Wednesday, November 3, 2010

A Q-and-A with Coach Nessman

SpartanHoops recently did a Q-and-A with Coach George Nessman -- here you go. We'll have the Whitman game preview to you soon.

It all begins on Saturday.

SH - What do you see as the biggest challenge this approaching season?

GN - Our biggest challenge is finding consistent success. For the most part ,that means winning away from home for our program as we have had a winning record at home for a number of seasons now, with an especially strong record last year in the San Jose. We have overcome many obstacles and challenges in developing the program - one hurdle that remains is qualifying for the post season. For a team to have an excellent season, it must find a way to play at least or near .500 on the road while maintaining a significant home court advantage. Our confidence is very high that we will jump this bar this season.

SH - Does the 2010-2011 Spartan squad have the frontcourt size to handle WAC play?

GN - Of course we have enough size in the front court to compete in the WAC.

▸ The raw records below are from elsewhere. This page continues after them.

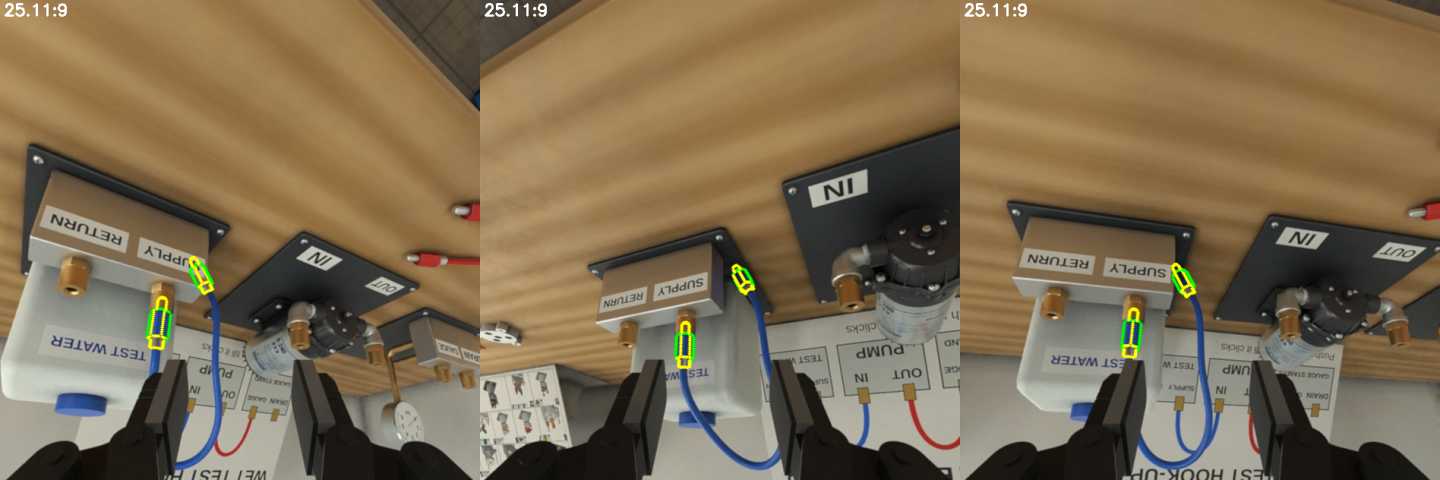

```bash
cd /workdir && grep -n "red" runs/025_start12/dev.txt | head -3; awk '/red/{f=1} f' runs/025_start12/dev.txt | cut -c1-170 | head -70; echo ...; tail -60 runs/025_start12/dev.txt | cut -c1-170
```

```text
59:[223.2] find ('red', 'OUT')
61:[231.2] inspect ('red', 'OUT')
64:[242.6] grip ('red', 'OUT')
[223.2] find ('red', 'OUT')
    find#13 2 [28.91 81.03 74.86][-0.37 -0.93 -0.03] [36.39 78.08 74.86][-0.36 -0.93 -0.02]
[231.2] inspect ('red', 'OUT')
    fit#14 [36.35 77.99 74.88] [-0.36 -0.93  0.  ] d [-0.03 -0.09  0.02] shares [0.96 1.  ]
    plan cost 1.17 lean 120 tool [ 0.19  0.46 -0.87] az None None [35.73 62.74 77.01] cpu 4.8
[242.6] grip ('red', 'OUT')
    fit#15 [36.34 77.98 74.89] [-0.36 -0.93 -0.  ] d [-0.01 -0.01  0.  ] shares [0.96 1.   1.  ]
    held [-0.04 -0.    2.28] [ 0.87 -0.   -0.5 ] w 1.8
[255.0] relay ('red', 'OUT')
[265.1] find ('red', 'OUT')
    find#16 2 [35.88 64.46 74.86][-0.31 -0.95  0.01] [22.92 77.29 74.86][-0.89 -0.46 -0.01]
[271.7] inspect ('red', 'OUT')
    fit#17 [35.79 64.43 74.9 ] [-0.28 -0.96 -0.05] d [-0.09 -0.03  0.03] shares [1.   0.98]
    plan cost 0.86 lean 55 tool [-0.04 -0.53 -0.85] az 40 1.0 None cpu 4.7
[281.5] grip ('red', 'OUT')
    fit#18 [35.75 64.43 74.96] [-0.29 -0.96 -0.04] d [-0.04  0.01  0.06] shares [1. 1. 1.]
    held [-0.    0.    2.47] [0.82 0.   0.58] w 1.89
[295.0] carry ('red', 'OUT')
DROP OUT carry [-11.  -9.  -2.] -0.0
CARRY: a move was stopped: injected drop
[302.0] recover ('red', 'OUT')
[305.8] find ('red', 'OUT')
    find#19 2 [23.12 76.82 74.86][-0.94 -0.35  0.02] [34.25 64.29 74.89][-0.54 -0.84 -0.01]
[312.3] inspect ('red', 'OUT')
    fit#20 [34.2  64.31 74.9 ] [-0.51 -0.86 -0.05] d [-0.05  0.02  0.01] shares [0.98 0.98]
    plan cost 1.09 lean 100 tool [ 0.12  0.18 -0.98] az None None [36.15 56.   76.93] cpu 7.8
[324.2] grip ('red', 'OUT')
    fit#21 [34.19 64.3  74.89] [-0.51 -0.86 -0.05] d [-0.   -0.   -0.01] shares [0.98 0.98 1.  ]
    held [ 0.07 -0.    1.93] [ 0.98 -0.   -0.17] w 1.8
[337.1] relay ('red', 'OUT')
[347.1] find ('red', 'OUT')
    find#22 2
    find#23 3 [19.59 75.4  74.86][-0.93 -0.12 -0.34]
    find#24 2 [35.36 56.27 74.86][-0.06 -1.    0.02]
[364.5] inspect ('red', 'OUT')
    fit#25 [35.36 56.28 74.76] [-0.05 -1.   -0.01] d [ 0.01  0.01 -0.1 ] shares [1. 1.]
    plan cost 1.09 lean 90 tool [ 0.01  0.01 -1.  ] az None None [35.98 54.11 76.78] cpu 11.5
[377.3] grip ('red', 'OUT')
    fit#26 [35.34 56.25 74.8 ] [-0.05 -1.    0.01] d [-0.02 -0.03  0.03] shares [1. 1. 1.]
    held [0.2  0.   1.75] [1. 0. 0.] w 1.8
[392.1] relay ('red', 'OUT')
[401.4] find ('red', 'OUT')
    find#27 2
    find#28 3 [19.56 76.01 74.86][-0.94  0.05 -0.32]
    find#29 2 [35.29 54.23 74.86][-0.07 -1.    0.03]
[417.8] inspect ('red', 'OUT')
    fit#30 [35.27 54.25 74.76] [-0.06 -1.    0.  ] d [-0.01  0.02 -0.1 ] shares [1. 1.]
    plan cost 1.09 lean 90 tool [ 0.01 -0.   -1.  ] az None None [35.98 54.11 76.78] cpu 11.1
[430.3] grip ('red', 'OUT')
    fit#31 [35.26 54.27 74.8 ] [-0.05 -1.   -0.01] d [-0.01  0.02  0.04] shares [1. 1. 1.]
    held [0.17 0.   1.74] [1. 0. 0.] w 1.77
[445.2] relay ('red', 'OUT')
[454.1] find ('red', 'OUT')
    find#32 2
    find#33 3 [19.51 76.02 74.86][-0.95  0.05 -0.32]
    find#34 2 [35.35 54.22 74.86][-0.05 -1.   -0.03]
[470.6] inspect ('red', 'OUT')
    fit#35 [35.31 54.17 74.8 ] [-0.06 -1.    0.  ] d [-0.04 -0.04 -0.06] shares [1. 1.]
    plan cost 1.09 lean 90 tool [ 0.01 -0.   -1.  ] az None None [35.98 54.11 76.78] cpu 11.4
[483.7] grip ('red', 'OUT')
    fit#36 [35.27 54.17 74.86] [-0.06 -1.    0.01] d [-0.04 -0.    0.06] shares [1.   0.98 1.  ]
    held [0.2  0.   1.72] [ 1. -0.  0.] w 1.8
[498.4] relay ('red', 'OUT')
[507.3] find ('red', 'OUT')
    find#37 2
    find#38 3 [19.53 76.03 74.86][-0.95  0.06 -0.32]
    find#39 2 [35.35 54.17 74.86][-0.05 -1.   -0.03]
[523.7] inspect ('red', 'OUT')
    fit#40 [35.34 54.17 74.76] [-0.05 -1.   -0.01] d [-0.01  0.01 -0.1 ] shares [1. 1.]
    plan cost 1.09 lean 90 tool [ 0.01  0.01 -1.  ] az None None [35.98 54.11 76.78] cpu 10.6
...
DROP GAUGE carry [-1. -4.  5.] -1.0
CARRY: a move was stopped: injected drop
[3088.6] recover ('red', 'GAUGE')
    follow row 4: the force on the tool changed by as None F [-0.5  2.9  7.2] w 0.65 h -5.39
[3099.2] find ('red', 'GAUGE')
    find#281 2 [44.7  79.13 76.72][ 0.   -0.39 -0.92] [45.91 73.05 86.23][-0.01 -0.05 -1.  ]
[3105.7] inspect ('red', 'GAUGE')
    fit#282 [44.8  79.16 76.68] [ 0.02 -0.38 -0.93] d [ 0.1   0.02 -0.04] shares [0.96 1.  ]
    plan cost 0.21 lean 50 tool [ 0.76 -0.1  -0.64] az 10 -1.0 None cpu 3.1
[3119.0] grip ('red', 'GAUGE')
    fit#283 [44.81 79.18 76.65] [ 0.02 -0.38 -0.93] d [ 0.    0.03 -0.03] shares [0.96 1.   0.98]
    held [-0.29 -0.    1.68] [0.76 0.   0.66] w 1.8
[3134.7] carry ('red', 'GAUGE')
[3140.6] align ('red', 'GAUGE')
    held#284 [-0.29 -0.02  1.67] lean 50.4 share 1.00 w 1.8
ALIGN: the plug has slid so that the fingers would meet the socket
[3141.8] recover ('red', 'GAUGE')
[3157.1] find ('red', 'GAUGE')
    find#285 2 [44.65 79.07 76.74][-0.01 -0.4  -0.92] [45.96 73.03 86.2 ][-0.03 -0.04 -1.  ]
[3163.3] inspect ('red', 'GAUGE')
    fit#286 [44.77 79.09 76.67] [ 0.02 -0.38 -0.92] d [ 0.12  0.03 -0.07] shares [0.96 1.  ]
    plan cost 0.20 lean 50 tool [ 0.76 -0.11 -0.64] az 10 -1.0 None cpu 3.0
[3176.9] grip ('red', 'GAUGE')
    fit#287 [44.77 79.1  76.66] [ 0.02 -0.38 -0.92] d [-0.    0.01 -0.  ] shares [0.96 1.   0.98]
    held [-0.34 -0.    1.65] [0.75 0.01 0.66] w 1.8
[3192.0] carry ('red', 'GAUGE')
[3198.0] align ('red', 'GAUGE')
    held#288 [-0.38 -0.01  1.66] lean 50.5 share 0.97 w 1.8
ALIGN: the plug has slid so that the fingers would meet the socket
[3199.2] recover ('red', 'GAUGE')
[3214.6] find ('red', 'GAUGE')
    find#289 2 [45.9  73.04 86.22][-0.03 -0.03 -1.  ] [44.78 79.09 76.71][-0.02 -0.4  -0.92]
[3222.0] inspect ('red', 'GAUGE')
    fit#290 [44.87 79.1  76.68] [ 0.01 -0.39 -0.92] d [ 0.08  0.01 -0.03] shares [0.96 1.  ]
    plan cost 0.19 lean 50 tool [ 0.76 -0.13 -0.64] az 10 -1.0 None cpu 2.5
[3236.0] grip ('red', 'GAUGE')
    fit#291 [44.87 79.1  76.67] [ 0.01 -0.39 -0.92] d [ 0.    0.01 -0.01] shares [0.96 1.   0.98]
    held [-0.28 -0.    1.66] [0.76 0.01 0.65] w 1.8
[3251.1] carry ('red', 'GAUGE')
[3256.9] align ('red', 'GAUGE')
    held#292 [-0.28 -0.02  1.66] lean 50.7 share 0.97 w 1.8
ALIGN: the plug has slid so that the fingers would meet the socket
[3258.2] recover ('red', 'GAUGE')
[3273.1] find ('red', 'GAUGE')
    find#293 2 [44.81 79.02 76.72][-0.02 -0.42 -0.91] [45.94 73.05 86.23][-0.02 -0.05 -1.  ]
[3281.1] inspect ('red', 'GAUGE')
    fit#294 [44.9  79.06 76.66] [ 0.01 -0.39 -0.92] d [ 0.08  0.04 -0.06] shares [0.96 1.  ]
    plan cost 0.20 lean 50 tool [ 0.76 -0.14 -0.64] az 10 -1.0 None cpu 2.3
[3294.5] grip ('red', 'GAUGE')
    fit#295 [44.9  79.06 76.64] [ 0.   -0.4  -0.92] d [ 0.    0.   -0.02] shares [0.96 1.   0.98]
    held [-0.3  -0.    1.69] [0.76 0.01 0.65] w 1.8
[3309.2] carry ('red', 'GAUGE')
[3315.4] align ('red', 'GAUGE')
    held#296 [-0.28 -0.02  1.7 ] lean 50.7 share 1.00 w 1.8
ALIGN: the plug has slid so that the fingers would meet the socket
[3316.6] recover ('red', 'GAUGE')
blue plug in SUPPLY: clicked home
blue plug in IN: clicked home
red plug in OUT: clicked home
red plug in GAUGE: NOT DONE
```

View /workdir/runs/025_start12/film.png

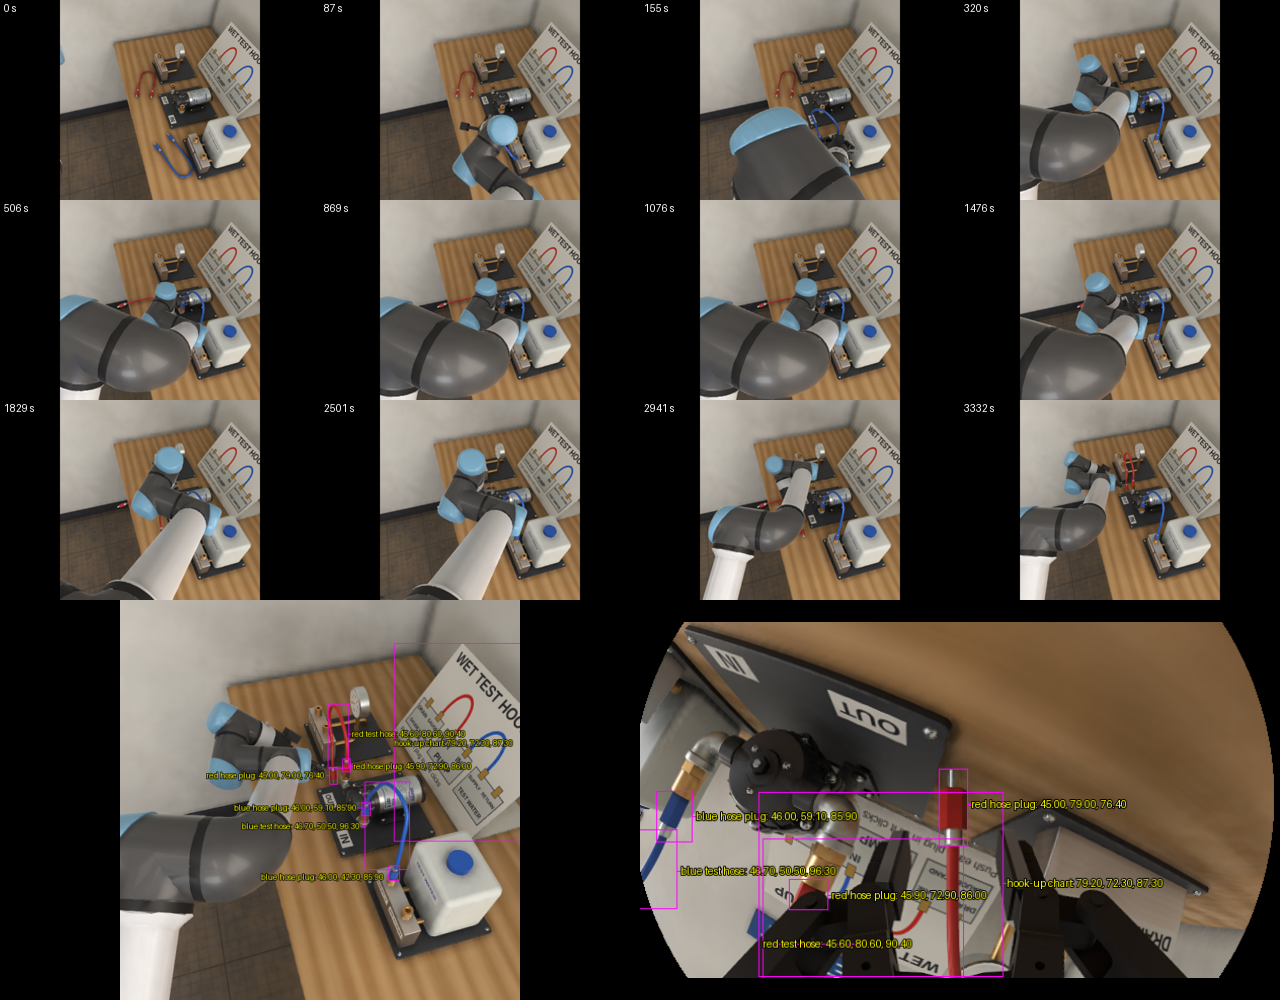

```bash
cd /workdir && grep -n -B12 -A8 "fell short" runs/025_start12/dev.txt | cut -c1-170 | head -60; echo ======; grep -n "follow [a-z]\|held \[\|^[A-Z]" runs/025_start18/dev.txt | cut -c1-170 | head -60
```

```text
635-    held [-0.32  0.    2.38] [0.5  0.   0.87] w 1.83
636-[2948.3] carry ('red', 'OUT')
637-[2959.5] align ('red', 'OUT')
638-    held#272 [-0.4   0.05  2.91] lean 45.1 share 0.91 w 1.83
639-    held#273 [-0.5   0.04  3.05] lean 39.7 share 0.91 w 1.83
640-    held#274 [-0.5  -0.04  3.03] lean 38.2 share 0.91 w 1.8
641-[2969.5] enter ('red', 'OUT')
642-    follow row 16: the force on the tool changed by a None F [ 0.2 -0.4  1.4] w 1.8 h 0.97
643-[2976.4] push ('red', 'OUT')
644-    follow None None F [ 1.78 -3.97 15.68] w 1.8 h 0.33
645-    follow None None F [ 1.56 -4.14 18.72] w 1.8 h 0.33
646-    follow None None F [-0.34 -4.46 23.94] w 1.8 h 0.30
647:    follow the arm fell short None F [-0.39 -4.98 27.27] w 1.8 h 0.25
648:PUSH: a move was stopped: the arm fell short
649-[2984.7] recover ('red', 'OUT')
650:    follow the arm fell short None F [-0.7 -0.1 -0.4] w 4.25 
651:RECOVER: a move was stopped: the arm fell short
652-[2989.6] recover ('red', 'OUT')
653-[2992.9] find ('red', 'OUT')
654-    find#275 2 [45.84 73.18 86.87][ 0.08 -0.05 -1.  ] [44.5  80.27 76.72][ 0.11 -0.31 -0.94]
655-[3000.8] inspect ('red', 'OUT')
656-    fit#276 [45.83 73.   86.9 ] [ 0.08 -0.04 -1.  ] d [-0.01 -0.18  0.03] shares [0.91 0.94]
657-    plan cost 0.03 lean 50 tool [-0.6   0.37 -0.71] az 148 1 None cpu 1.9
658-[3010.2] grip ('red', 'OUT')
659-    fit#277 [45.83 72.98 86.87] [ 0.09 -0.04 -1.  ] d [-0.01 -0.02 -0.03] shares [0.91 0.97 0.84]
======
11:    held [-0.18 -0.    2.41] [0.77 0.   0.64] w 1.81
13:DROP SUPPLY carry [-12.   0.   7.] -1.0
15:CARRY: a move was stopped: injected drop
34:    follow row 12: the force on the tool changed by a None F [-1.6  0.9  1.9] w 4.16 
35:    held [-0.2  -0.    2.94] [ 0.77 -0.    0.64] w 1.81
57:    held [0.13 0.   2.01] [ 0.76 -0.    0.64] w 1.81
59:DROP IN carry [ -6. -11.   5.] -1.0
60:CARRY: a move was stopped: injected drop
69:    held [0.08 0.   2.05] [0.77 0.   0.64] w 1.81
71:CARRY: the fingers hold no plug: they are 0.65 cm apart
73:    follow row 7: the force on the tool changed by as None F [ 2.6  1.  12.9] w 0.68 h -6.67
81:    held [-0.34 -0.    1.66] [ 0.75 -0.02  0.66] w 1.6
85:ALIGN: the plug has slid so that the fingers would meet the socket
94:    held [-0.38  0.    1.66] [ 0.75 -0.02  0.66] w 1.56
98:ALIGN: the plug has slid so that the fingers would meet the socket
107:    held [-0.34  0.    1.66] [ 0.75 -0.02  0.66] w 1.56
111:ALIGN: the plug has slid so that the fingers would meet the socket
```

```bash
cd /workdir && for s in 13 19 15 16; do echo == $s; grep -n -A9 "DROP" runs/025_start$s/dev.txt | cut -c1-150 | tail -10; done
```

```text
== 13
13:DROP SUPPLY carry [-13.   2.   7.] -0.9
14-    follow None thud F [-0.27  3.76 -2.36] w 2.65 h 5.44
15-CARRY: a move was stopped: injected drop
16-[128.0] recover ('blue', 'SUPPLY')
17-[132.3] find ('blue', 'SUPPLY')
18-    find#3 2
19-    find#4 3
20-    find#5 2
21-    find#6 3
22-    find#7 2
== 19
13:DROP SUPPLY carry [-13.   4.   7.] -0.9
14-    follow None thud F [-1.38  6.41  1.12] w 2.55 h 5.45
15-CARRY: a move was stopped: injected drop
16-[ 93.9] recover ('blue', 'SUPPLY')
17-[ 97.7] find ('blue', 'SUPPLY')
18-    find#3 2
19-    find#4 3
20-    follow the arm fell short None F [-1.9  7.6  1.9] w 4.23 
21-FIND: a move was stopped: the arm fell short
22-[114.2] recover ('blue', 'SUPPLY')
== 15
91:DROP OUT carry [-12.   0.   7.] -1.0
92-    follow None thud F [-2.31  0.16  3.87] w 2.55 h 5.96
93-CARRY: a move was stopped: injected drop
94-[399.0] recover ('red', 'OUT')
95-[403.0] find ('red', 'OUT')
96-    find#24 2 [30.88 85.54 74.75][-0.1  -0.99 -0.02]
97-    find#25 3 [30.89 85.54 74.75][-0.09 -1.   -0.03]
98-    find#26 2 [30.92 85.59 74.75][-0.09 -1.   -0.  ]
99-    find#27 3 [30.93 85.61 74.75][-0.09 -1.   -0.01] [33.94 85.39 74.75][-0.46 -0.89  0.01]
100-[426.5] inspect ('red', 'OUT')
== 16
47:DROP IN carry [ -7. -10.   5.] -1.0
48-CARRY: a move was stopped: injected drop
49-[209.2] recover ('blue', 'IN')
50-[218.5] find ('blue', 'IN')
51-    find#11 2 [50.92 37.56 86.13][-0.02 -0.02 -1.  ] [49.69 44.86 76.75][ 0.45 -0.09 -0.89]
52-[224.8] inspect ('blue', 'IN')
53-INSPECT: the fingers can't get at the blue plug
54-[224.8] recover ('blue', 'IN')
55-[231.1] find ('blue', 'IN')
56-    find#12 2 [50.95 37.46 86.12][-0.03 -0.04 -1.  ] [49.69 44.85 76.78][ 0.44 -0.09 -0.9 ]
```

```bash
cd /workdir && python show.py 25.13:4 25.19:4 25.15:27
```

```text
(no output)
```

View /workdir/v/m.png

SH - The dunk and the long distance shot get all the SportsCenter play and what prior positive actions that took place in making those things happen is usually ignored. What do you track offensively that you stress to the players but is generally oblivious to most fans?

GN - Coaches see things that fans miss even though as some fans would have it we can't see the hand in front of our faces! We spend literally thousands of hours in the gym and watching film, observing basketball so our sight is honed. What we look for in developing offense are interactive plays - proper ball movement, screen actions, quality spacing, cuts away from the ball, competing for effective space near the rim are just a few on our radar. Basketball is the most interactive of all sports - it is the ultimate team game in which the players must be in cohesion or the team cannot function at either end of the court - this is probably even more pronounced on offense.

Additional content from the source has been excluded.